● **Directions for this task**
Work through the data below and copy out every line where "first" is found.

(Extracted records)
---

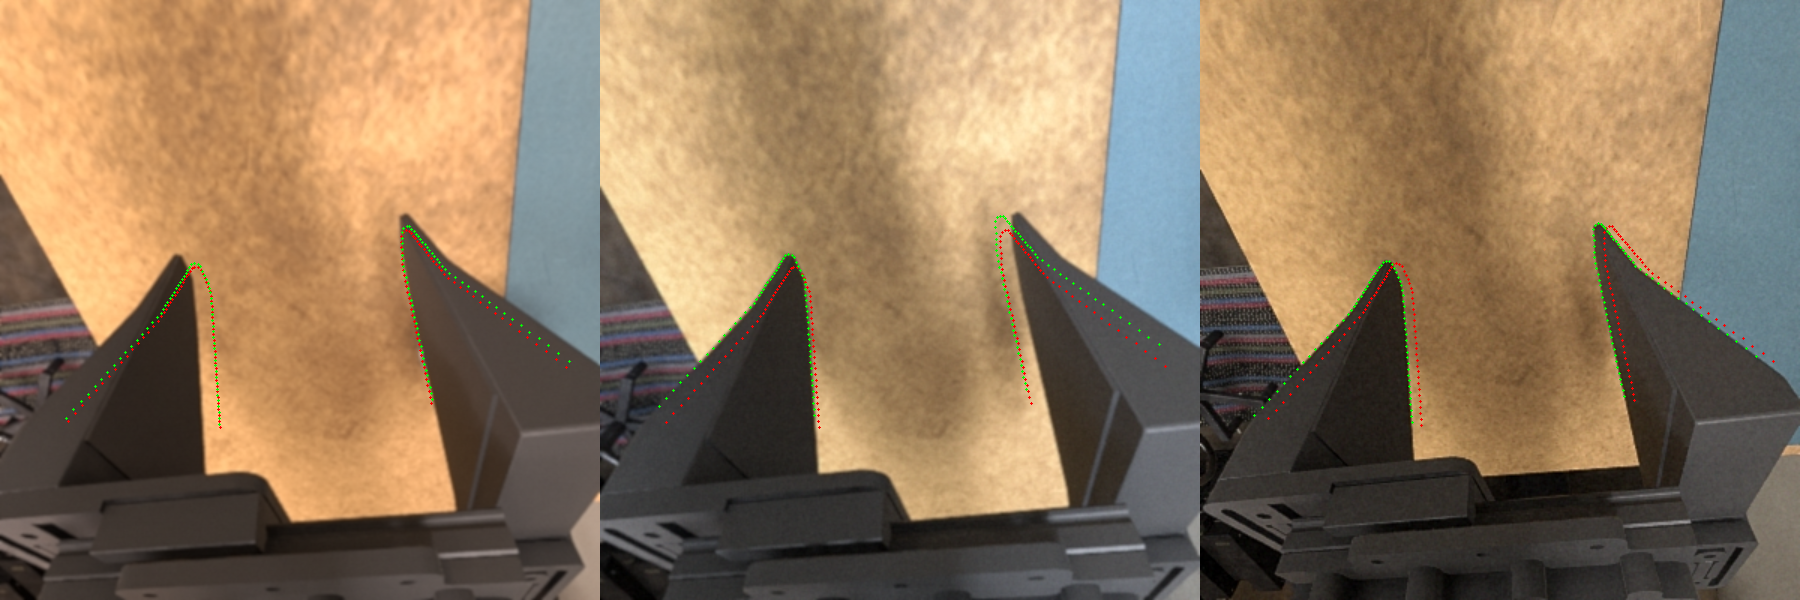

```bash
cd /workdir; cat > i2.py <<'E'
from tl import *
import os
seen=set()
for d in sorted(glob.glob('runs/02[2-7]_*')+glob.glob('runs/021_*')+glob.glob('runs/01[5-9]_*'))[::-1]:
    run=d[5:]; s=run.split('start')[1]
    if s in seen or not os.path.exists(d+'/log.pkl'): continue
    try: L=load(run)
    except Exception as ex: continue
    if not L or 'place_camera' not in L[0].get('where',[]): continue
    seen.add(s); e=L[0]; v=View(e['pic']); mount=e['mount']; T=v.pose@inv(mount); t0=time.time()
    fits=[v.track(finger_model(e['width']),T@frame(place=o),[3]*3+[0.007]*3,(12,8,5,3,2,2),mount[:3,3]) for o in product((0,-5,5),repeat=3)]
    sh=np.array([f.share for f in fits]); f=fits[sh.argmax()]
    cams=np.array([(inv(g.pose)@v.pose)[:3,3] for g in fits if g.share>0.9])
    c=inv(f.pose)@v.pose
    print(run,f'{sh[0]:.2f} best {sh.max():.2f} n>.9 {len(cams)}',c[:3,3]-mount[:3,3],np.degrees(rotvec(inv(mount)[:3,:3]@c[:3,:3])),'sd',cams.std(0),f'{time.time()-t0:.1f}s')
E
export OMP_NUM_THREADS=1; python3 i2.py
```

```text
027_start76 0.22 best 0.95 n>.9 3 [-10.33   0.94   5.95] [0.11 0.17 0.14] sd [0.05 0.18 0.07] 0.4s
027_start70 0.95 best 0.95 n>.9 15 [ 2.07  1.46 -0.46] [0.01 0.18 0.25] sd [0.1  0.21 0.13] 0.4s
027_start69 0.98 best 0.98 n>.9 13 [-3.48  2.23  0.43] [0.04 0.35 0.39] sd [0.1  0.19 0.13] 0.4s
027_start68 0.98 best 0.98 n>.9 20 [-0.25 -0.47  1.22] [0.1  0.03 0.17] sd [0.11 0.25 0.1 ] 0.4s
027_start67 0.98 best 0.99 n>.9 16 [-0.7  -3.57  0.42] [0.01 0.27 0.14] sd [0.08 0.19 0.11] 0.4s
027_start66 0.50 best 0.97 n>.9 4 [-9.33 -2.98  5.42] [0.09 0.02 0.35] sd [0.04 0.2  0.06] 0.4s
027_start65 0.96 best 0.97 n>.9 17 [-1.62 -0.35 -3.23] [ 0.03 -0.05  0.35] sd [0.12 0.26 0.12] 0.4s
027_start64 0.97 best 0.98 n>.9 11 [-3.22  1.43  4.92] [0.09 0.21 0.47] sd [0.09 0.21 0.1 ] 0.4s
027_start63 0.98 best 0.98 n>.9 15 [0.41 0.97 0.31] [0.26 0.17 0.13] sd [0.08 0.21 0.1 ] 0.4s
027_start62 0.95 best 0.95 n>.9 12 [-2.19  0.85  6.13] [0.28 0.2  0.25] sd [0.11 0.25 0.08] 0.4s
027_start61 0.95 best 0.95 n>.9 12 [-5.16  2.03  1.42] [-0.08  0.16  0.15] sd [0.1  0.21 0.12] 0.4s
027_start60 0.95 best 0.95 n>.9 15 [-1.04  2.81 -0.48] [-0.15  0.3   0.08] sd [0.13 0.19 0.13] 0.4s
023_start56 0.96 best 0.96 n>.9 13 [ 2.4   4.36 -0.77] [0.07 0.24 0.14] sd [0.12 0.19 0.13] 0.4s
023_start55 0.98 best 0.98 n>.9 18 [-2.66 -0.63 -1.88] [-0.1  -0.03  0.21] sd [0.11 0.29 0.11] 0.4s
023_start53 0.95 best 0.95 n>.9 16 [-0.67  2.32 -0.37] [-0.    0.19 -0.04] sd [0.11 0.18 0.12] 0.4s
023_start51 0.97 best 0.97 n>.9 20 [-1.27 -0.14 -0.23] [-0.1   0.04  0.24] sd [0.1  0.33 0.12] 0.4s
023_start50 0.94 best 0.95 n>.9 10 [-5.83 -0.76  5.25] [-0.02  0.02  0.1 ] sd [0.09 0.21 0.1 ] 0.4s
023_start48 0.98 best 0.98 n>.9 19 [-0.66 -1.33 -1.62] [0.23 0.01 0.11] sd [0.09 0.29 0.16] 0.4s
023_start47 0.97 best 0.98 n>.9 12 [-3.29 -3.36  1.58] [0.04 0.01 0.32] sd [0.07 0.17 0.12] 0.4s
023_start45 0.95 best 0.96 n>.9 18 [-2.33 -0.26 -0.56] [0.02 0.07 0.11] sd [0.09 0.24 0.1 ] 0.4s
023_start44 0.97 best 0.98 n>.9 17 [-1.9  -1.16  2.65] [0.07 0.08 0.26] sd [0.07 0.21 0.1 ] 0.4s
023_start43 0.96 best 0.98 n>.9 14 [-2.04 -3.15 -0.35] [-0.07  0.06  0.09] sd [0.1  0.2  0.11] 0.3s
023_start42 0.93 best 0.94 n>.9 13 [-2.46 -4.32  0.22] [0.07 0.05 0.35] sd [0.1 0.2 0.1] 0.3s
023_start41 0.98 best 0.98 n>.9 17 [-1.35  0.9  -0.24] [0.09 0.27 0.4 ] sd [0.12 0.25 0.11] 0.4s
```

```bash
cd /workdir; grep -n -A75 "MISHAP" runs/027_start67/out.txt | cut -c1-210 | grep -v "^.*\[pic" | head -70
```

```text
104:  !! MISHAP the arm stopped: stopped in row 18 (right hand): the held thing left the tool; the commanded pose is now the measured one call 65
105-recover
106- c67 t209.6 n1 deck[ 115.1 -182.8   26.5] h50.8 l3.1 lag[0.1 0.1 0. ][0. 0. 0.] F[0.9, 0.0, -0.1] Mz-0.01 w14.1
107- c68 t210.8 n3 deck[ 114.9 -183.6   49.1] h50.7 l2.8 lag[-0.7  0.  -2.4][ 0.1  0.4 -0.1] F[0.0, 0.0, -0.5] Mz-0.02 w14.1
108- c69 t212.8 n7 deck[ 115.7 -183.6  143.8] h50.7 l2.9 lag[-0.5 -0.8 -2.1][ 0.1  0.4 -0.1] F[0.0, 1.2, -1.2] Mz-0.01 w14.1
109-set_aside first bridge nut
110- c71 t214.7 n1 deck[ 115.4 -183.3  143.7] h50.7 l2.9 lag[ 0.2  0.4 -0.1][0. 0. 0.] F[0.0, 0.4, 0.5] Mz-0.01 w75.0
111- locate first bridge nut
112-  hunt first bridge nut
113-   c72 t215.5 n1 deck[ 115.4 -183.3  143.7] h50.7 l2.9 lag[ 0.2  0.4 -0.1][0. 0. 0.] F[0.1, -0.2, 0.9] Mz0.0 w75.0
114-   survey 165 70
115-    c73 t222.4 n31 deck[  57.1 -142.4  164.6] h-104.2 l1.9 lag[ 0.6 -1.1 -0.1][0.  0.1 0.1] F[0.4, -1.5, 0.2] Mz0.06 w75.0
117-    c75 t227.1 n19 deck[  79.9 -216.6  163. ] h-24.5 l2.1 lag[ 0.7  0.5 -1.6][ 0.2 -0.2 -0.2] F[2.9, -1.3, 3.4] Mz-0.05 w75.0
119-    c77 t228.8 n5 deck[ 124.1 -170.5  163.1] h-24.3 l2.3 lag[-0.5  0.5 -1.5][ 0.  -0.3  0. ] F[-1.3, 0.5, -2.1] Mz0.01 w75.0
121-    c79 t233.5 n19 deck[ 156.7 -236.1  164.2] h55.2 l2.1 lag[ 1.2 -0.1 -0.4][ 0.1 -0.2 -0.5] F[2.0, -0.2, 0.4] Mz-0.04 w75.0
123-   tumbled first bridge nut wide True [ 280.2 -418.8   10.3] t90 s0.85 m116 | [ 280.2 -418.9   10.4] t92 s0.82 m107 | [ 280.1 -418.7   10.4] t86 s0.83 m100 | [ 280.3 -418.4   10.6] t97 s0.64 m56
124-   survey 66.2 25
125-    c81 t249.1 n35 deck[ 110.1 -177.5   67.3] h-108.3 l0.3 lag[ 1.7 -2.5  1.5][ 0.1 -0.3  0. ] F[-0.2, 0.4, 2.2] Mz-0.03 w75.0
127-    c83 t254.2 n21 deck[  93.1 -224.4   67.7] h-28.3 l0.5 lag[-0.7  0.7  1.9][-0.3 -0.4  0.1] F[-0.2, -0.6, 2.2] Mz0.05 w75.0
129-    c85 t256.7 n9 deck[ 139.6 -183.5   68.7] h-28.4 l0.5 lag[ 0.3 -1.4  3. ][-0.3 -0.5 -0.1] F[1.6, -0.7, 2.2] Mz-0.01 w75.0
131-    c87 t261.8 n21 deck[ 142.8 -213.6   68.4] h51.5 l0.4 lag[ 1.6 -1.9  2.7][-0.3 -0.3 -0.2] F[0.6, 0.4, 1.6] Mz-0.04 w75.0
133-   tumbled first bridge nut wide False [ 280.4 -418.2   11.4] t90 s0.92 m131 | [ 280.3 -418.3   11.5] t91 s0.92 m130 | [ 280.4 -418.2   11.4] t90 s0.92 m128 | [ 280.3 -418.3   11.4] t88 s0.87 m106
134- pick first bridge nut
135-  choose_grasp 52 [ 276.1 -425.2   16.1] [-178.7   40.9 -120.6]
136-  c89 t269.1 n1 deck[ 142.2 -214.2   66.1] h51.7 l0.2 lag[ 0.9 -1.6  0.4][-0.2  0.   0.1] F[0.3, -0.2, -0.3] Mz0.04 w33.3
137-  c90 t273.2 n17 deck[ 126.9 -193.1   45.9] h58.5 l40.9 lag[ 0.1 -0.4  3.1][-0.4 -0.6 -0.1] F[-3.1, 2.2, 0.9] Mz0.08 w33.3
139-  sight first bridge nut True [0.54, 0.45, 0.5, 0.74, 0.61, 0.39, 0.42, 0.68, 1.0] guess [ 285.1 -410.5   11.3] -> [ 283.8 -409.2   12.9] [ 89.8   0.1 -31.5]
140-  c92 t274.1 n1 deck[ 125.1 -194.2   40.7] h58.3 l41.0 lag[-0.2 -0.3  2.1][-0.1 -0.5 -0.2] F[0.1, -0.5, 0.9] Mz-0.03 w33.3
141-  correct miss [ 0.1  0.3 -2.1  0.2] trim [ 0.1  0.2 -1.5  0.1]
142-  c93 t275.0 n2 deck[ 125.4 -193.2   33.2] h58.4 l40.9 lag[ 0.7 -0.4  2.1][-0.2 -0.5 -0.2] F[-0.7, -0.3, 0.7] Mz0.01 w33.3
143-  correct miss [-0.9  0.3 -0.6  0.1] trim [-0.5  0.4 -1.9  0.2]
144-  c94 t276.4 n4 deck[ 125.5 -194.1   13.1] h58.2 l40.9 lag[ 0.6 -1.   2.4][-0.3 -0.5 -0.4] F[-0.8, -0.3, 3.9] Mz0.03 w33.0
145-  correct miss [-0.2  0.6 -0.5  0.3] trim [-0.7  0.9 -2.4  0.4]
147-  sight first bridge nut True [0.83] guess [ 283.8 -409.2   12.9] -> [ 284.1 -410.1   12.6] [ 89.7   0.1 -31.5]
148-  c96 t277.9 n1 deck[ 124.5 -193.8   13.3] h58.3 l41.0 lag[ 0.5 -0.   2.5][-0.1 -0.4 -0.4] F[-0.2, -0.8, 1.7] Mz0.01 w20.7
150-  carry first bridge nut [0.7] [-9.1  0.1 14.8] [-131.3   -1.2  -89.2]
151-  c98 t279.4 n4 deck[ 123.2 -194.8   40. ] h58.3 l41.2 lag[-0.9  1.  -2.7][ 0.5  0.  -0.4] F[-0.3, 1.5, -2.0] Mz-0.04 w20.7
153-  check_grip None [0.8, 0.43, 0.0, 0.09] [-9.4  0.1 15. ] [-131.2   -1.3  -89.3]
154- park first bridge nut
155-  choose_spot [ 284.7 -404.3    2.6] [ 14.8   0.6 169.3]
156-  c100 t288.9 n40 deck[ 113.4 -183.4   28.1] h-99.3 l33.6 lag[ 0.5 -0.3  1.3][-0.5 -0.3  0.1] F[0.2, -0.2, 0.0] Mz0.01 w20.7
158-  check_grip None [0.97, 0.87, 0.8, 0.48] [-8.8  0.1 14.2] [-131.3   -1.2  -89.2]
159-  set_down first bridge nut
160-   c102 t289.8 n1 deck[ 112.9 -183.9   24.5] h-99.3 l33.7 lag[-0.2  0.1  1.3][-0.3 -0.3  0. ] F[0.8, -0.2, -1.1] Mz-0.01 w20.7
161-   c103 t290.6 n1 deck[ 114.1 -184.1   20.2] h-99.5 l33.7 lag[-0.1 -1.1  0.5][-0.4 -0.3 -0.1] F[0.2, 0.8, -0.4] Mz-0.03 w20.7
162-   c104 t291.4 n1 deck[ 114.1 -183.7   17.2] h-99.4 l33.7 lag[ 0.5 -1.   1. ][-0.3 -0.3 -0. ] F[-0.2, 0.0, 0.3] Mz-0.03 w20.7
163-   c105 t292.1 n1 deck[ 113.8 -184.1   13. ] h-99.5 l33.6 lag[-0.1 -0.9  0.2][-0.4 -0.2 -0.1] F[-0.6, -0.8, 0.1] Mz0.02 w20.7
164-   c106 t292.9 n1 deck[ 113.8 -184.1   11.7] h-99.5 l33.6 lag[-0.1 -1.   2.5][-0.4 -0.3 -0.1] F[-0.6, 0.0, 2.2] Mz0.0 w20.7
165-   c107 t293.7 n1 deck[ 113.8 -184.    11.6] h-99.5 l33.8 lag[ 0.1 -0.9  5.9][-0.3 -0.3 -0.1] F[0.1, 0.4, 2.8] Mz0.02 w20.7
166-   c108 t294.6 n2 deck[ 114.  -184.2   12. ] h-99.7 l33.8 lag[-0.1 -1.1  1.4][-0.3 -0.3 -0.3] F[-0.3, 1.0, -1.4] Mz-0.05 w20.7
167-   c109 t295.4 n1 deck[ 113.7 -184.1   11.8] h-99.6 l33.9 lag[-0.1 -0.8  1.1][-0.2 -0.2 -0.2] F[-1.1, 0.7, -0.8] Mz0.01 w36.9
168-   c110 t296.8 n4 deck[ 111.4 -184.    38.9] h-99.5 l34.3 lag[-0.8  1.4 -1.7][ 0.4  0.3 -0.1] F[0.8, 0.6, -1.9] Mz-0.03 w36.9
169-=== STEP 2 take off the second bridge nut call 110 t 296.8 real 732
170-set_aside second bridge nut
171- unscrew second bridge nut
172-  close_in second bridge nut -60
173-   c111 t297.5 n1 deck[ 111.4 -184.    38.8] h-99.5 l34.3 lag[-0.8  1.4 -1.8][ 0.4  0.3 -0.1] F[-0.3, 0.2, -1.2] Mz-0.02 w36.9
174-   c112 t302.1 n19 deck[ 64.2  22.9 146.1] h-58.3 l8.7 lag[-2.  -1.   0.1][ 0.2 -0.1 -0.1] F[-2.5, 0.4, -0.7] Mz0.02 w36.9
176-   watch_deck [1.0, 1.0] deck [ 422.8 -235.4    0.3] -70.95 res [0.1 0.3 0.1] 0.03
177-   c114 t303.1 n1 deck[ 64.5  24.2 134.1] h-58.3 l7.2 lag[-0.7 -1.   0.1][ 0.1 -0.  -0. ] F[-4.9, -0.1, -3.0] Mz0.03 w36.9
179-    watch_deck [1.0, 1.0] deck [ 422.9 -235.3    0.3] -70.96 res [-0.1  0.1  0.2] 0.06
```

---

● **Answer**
109-set_aside first bridge nut
111- locate first bridge nut
112-  hunt first bridge nut
123-   tumbled first bridge nut wide True [ 280.2 -418.8   10.3] t90 s0.85 m116 | [ 280.2 -418.9   10.4] t92 s0.82 m107 | [ 280.1 -418.7   10.4] t86 s0.83 m100 | [ 280.3 -418.4   10.6] t97 s0.64 m56
133-   tumbled first bridge nut wide False [ 280.4 -418.2   11.4] t90 s0.92 m131 | [ 280.3 -418.3   11.5] t91 s0.92 m130 | [ 280.4 -418.2   11.4] t90 s0.92 m128 | [ 280.3 -418.3   11.4] t88 s0.87 m106
134- pick first bridge nut
139-  sight first bridge nut True [0.54, 0.45, 0.5, 0.74, 0.61, 0.39, 0.42, 0.68, 1.0] guess [ 285.1 -410.5   11.3] -> [ 283.8 -409.2   12.9] [ 89.8   0.1 -31.5]
147-  sight first bridge nut True [0.83] guess [ 283.8 -409.2   12.9] -> [ 284.1 -410.1   12.6] [ 89.7   0.1 -31.5]
150-  carry first bridge nut [0.7] [-9.1  0.1 14.8] [-131.3   -1.2  -89.2]
154- park first bridge nut
159-  set_down first bridge nut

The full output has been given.